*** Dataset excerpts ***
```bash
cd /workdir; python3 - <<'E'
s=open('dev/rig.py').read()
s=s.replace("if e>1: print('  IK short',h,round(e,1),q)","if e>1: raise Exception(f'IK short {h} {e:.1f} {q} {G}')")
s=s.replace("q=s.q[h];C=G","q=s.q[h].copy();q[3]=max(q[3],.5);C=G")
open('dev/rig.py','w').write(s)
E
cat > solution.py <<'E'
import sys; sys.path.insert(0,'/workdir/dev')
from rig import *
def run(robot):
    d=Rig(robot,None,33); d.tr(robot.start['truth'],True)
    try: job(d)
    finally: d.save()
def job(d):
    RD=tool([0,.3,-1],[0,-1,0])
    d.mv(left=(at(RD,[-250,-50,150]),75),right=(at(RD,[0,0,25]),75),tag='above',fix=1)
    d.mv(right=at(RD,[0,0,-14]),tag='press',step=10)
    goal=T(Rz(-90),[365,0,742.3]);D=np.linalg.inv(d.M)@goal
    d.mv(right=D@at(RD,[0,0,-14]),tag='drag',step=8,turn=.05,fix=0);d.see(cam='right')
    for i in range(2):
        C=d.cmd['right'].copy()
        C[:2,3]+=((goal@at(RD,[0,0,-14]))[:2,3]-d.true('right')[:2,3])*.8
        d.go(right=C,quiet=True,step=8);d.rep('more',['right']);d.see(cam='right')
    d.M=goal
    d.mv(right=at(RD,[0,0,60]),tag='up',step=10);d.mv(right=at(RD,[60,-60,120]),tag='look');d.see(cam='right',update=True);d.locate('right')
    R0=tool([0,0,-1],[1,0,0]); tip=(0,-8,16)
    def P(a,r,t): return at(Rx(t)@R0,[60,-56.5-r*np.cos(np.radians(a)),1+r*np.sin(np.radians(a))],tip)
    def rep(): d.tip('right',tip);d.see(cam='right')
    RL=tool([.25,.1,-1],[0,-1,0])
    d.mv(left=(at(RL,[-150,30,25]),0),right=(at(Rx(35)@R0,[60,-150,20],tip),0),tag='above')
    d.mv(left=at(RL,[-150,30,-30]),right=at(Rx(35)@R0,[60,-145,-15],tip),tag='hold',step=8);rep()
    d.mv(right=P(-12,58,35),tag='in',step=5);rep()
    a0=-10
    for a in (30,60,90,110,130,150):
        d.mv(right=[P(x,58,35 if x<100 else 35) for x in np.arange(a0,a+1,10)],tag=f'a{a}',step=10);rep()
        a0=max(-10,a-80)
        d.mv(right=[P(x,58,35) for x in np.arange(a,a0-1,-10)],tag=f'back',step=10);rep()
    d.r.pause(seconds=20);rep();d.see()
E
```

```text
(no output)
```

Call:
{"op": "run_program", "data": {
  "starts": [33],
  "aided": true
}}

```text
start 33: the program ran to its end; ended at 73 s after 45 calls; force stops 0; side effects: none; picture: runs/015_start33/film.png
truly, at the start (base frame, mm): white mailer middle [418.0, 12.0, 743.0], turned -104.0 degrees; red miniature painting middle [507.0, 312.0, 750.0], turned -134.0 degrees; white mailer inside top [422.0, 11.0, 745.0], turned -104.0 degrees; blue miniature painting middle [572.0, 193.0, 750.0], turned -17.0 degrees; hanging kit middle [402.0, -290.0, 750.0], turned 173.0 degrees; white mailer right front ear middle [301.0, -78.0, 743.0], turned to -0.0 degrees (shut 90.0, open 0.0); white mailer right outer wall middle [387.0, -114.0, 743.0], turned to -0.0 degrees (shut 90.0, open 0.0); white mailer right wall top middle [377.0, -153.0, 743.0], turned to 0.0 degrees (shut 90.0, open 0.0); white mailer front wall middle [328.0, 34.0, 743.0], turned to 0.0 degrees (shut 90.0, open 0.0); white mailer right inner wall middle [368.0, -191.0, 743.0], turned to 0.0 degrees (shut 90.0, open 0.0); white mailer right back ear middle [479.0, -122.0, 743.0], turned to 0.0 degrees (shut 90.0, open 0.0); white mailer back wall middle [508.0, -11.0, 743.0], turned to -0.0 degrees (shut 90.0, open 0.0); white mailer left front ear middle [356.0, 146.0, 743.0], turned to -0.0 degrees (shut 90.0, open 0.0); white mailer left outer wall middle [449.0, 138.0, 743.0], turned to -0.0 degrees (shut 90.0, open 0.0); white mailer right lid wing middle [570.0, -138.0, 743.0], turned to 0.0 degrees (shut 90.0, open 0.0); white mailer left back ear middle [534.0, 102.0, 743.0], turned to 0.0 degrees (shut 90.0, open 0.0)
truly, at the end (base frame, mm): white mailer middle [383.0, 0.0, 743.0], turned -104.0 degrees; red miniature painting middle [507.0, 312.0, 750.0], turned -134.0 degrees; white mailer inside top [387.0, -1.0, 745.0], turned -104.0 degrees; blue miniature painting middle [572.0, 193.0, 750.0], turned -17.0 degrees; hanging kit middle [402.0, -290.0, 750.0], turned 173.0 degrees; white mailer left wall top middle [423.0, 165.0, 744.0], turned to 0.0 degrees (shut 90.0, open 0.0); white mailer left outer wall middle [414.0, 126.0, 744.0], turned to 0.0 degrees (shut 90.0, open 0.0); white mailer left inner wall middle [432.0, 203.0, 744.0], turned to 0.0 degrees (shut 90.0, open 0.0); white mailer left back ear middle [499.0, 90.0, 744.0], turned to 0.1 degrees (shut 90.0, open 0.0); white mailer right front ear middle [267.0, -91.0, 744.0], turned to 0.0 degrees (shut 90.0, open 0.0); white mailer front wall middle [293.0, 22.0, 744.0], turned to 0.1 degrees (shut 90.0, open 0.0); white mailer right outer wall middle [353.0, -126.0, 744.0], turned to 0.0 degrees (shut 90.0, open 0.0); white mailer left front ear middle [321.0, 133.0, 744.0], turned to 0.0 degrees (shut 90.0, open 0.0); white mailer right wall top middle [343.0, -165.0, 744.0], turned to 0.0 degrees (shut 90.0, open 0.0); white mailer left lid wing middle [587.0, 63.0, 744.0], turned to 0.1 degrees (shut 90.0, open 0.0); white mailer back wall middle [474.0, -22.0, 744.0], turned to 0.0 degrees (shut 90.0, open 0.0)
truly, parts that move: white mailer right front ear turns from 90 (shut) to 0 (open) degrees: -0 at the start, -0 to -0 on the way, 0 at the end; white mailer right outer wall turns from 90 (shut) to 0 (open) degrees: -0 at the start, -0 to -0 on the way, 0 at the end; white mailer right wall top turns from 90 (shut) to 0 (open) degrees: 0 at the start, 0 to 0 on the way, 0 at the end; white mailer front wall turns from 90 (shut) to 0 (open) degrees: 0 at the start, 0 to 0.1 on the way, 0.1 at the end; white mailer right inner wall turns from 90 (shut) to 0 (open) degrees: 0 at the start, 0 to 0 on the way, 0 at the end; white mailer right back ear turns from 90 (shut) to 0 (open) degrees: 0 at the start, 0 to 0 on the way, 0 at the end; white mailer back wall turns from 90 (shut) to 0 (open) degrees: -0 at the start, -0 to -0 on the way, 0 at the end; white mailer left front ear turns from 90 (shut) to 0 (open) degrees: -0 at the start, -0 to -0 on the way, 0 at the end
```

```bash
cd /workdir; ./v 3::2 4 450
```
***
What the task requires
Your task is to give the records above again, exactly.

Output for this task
```bash
cd /workdir; python3 - <<'E'
s=open('dev/rig.py').read()
s=s.replace("if e>1: print('  IK short',h,round(e,1),q)","if e>1: raise Exception(f'IK short {h} {e:.1f} {q} {G}')")
s=s.replace("q=s.q[h];C=G","q=s.q[h].copy();q[3]=max(q[3],.5);C=G")
open('dev/rig.py','w').write(s)
E
cat > solution.py <<'E'
import sys; sys.path.insert(0,'/workdir/dev')
from rig import *
def run(robot):
    d=Rig(robot,None,33); d.tr(robot.start['truth'],True)
    try: job(d)
    finally: d.save()
def job(d):
    RD=tool([0,.3,-1],[0,-1,0])
    d.mv(left=(at(RD,[-250,-50,150]),75),right=(at(RD,[0,0,25]),75),tag='above',fix=1)
    d.mv(right=at(RD,[0,0,-14]),tag='press',step=10)
    goal=T(Rz(-90),[365,0,742.3]);D=np.linalg.inv(d.M)@goal
    d.mv(right=D@at(RD,[0,0,-14]),tag='drag',step=8,turn=.05,fix=0);d.see(cam='right')
    for i in range(2):
        C=d.cmd['right'].copy()
        C[:2,3]+=((goal@at(RD,[0,0,-14]))[:2,3]-d.true('right')[:2,3])*.8
        d.go(right=C,quiet=True,step=8);d.rep('more',['right']);d.see(cam='right')
    d.M=goal
    d.mv(right=at(RD,[0,0,60]),tag='up',step=10);d.mv(right=at(RD,[60,-60,120]),tag='look');d.see(cam='right',update=True);d.locate('right')
    R0=tool([0,0,-1],[1,0,0]); tip=(0,-8,16)
    def P(a,r,t): return at(Rx(t)@R0,[60,-56.5-r*np.cos(np.radians(a)),1+r*np.sin(np.radians(a))],tip)
    def rep(): d.tip('right',tip);d.see(cam='right')
    RL=tool([.25,.1,-1],[0,-1,0])
    d.mv(left=(at(RL,[-150,30,25]),0),right=(at(Rx(35)@R0,[60,-150,20],tip),0),tag='above')
    d.mv(left=at(RL,[-150,30,-30]),right=at(Rx(35)@R0,[60,-145,-15],tip),tag='hold',step=8);rep()
    d.mv(right=P(-12,58,35),tag='in',step=5);rep()
    a0=-10
    for a in (30,60,90,110,130,150):
        d.mv(right=[P(x,58,35 if x<100 else 35) for x in np.arange(a0,a+1,10)],tag=f'a{a}',step=10);rep()
        a0=max(-10,a-80)
        d.mv(right=[P(x,58,35) for x in np.arange(a,a0-1,-10)],tag=f'back',step=10);rep()
    d.r.pause(seconds=20);rep();d.see()
E
```

```text
(no output)
```

Call:
{"op": "run_program", "data": {
  "starts": [33],
  "aided": true
}}

```text
start 33: the program ran to its end; ended at 73 s after 45 calls; force stops 0; side effects: none; picture: runs/015_start33/film.png
truly, at the start (base frame, mm): white mailer middle [418.0, 12.0, 743.0], turned -104.0 degrees; red miniature painting middle [507.0, 312.0, 750.0], turned -134.0 degrees; white mailer inside top [422.0, 11.0, 745.0], turned -104.0 degrees; blue miniature painting middle [572.0, 193.0, 750.0], turned -17.0 degrees; hanging kit middle [402.0, -290.0, 750.0], turned 173.0 degrees; white mailer right front ear middle [301.0, -78.0, 743.0], turned to -0.0 degrees (shut 90.0, open 0.0); white mailer right outer wall middle [387.0, -114.0, 743.0], turned to -0.0 degrees (shut 90.0, open 0.0); white mailer right wall top middle [377.0, -153.0, 743.0], turned to 0.0 degrees (shut 90.0, open 0.0); white mailer front wall middle [328.0, 34.0, 743.0], turned to 0.0 degrees (shut 90.0, open 0.0); white mailer right inner wall middle [368.0, -191.0, 743.0], turned to 0.0 degrees (shut 90.0, open 0.0); white mailer right back ear middle [479.0, -122.0, 743.0], turned to 0.0 degrees (shut 90.0, open 0.0); white mailer back wall middle [508.0, -11.0, 743.0], turned to -0.0 degrees (shut 90.0, open 0.0); white mailer left front ear middle [356.0, 146.0, 743.0], turned to -0.0 degrees (shut 90.0, open 0.0); white mailer left outer wall middle [449.0, 138.0, 743.0], turned to -0.0 degrees (shut 90.0, open 0.0); white mailer right lid wing middle [570.0, -138.0, 743.0], turned to 0.0 degrees (shut 90.0, open 0.0); white mailer left back ear middle [534.0, 102.0, 743.0], turned to 0.0 degrees (shut 90.0, open 0.0)
truly, at the end (base frame, mm): white mailer middle [383.0, 0.0, 743.0], turned -104.0 degrees; red miniature painting middle [507.0, 312.0, 750.0], turned -134.0 degrees; white mailer inside top [387.0, -1.0, 745.0], turned -104.0 degrees; blue miniature painting middle [572.0, 193.0, 750.0], turned -17.0 degrees; hanging kit middle [402.0, -290.0, 750.0], turned 173.0 degrees; white mailer left wall top middle [423.0, 165.0, 744.0], turned to 0.0 degrees (shut 90.0, open 0.0); white mailer left outer wall middle [414.0, 126.0, 744.0], turned to 0.0 degrees (shut 90.0, open 0.0); white mailer left inner wall middle [432.0, 203.0, 744.0], turned to 0.0 degrees (shut 90.0, open 0.0); white mailer left back ear middle [499.0, 90.0, 744.0], turned to 0.1 degrees (shut 90.0, open 0.0); white mailer right front ear middle [267.0, -91.0, 744.0], turned to 0.0 degrees (shut 90.0, open 0.0); white mailer front wall middle [293.0, 22.0, 744.0], turned to 0.1 degrees (shut 90.0, open 0.0); white mailer right outer wall middle [353.0, -126.0, 744.0], turned to 0.0 degrees (shut 90.0, open 0.0); white mailer left front ear middle [321.0, 133.0, 744.0], turned to 0.0 degrees (shut 90.0, open 0.0); white mailer right wall top middle [343.0, -165.0, 744.0], turned to 0.0 degrees (shut 90.0, open 0.0); white mailer left lid wing middle [587.0, 63.0, 744.0], turned to 0.1 degrees (shut 90.0, open 0.0); white mailer back wall middle [474.0, -22.0, 744.0], turned to 0.0 degrees (shut 90.0, open 0.0)
truly, parts that move: white mailer right front ear turns from 90 (shut) to 0 (open) degrees: -0 at the start, -0 to -0 on the way, 0 at the end; white mailer right outer wall turns from 90 (shut) to 0 (open) degrees: -0 at the start, -0 to -0 on the way, 0 at the end; white mailer right wall top turns from 90 (shut) to 0 (open) degrees: 0 at the start, 0 to 0 on the way, 0 at the end; white mailer front wall turns from 90 (shut) to 0 (open) degrees: 0 at the start, 0 to 0.1 on the way, 0.1 at the end; white mailer right inner wall turns from 90 (shut) to 0 (open) degrees: 0 at the start, 0 to 0 on the way, 0 at the end; white mailer right back ear turns from 90 (shut) to 0 (open) degrees: 0 at the start, 0 to 0 on the way, 0 at the end; white mailer back wall turns from 90 (shut) to 0 (open) degrees: -0 at the start, -0 to -0 on the way, 0 at the end; white mailer left front ear turns from 90 (shut) to 0 (open) degrees: -0 at the start, -0 to -0 on the way, 0 at the end
```

```bash
cd /workdir; ./v 3::2 4 450
```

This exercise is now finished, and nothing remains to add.